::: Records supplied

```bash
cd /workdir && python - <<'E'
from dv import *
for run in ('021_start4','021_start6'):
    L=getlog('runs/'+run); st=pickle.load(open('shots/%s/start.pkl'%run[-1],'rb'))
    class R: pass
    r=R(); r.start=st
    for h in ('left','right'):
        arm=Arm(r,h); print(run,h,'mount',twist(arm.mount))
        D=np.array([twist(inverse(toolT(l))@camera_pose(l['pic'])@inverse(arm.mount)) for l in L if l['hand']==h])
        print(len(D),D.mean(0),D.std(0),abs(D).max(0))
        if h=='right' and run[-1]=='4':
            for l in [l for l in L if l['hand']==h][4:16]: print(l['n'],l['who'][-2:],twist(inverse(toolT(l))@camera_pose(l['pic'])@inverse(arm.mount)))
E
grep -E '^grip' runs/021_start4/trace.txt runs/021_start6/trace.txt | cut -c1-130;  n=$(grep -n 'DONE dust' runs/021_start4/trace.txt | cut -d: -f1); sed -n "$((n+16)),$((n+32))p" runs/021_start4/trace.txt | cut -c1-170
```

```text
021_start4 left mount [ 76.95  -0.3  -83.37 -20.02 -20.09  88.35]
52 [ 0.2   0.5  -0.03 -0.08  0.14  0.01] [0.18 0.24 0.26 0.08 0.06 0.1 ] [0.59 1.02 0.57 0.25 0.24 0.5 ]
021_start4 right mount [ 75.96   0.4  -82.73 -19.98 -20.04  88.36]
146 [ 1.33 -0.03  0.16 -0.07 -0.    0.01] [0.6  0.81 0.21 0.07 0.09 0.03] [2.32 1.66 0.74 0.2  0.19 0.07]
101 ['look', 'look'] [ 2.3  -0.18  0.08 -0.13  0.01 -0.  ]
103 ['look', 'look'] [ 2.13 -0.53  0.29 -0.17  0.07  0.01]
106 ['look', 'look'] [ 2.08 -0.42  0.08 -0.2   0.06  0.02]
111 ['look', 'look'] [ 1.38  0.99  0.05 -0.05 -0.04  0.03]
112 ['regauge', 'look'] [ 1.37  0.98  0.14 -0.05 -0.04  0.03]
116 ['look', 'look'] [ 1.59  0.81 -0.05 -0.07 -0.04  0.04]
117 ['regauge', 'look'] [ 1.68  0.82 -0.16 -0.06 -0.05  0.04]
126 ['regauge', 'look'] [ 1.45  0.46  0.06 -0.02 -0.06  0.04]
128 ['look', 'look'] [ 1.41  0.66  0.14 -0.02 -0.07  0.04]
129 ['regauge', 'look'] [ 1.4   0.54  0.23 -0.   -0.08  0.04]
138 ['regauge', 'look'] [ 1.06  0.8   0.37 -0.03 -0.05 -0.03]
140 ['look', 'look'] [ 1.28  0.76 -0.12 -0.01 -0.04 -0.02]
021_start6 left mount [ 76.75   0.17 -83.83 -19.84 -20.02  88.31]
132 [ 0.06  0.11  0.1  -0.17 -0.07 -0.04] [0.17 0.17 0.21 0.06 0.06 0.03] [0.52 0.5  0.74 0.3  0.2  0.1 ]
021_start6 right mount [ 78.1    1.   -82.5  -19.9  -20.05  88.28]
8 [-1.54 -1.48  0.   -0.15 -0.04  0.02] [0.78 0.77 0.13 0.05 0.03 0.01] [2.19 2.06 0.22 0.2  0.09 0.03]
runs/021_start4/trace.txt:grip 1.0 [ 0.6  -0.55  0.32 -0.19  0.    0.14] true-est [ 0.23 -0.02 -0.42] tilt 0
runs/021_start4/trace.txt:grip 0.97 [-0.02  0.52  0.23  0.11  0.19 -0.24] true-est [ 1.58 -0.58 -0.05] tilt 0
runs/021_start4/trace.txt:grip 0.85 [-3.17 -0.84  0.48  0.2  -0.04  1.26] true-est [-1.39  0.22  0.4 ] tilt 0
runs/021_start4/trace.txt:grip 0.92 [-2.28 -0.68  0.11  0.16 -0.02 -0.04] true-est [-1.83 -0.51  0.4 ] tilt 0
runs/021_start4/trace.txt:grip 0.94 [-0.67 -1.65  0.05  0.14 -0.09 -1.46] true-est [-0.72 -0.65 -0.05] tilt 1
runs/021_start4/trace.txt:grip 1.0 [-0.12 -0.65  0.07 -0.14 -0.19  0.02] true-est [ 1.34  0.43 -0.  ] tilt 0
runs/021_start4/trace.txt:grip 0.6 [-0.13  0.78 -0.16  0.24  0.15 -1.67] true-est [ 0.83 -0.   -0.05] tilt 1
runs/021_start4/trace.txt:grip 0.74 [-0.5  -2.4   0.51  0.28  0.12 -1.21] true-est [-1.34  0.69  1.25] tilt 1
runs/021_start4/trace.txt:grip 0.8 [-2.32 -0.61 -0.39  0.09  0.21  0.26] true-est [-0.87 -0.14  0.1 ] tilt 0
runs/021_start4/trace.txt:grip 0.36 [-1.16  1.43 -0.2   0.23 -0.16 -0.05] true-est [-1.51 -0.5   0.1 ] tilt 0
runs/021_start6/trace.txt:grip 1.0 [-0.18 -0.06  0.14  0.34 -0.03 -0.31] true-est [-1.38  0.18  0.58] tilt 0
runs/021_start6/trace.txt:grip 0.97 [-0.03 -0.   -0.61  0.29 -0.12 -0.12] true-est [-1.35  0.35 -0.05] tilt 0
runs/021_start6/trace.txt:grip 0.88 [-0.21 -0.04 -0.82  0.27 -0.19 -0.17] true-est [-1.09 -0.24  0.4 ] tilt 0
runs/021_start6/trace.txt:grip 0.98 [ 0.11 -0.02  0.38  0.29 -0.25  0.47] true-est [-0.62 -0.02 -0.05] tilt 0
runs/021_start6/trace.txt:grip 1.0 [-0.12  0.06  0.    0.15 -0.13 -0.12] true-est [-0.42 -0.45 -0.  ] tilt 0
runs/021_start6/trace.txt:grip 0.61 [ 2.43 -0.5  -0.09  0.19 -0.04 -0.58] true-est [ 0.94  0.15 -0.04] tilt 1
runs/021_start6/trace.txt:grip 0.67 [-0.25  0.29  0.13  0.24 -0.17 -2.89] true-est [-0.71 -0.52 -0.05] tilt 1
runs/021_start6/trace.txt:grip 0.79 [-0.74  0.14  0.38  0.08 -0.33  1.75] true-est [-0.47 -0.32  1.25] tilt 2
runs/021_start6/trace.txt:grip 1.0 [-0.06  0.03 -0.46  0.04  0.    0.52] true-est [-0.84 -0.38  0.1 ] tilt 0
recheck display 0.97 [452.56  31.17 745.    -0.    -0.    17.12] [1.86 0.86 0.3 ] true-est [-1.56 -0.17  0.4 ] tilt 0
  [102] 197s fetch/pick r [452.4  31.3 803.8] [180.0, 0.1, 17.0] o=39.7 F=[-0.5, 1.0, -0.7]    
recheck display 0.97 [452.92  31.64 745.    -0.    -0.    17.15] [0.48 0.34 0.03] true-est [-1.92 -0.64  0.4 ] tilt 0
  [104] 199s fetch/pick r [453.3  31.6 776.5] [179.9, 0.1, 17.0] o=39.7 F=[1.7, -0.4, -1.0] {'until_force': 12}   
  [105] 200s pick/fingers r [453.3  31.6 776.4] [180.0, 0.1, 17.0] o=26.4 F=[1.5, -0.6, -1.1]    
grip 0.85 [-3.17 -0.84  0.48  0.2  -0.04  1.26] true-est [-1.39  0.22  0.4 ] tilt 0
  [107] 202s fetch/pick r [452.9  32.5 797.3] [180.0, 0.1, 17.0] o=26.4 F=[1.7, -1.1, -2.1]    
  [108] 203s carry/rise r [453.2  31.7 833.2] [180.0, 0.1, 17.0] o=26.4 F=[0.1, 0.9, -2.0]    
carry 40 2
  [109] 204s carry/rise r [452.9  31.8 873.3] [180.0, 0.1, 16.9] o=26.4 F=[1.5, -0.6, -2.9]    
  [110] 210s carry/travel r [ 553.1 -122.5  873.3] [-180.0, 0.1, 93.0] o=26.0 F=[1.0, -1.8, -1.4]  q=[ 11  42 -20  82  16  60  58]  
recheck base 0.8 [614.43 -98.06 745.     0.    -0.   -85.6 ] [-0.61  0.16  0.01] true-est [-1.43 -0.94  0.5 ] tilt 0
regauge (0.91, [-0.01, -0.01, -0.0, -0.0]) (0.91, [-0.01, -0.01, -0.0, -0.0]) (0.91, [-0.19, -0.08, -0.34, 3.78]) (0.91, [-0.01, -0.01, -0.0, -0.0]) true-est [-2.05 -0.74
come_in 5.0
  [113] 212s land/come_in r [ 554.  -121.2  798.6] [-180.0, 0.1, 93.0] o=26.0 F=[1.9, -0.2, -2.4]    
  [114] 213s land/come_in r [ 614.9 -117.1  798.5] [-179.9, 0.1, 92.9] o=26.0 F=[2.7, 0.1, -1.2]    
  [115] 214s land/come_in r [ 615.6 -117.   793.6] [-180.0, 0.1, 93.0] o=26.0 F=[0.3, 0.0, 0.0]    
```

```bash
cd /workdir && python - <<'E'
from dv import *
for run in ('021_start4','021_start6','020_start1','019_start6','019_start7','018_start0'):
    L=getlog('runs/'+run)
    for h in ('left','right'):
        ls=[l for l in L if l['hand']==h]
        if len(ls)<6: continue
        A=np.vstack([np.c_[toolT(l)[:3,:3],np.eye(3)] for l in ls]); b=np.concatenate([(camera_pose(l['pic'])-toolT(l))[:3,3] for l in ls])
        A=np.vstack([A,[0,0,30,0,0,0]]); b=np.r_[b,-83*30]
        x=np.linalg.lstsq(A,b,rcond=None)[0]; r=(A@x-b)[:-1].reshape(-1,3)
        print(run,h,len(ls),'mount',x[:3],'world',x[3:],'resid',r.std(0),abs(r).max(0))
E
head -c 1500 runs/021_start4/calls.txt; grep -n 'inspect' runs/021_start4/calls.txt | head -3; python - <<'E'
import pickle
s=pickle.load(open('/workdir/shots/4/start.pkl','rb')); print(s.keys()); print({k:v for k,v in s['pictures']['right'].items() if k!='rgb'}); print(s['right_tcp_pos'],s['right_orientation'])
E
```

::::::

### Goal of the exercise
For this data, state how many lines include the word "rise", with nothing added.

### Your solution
2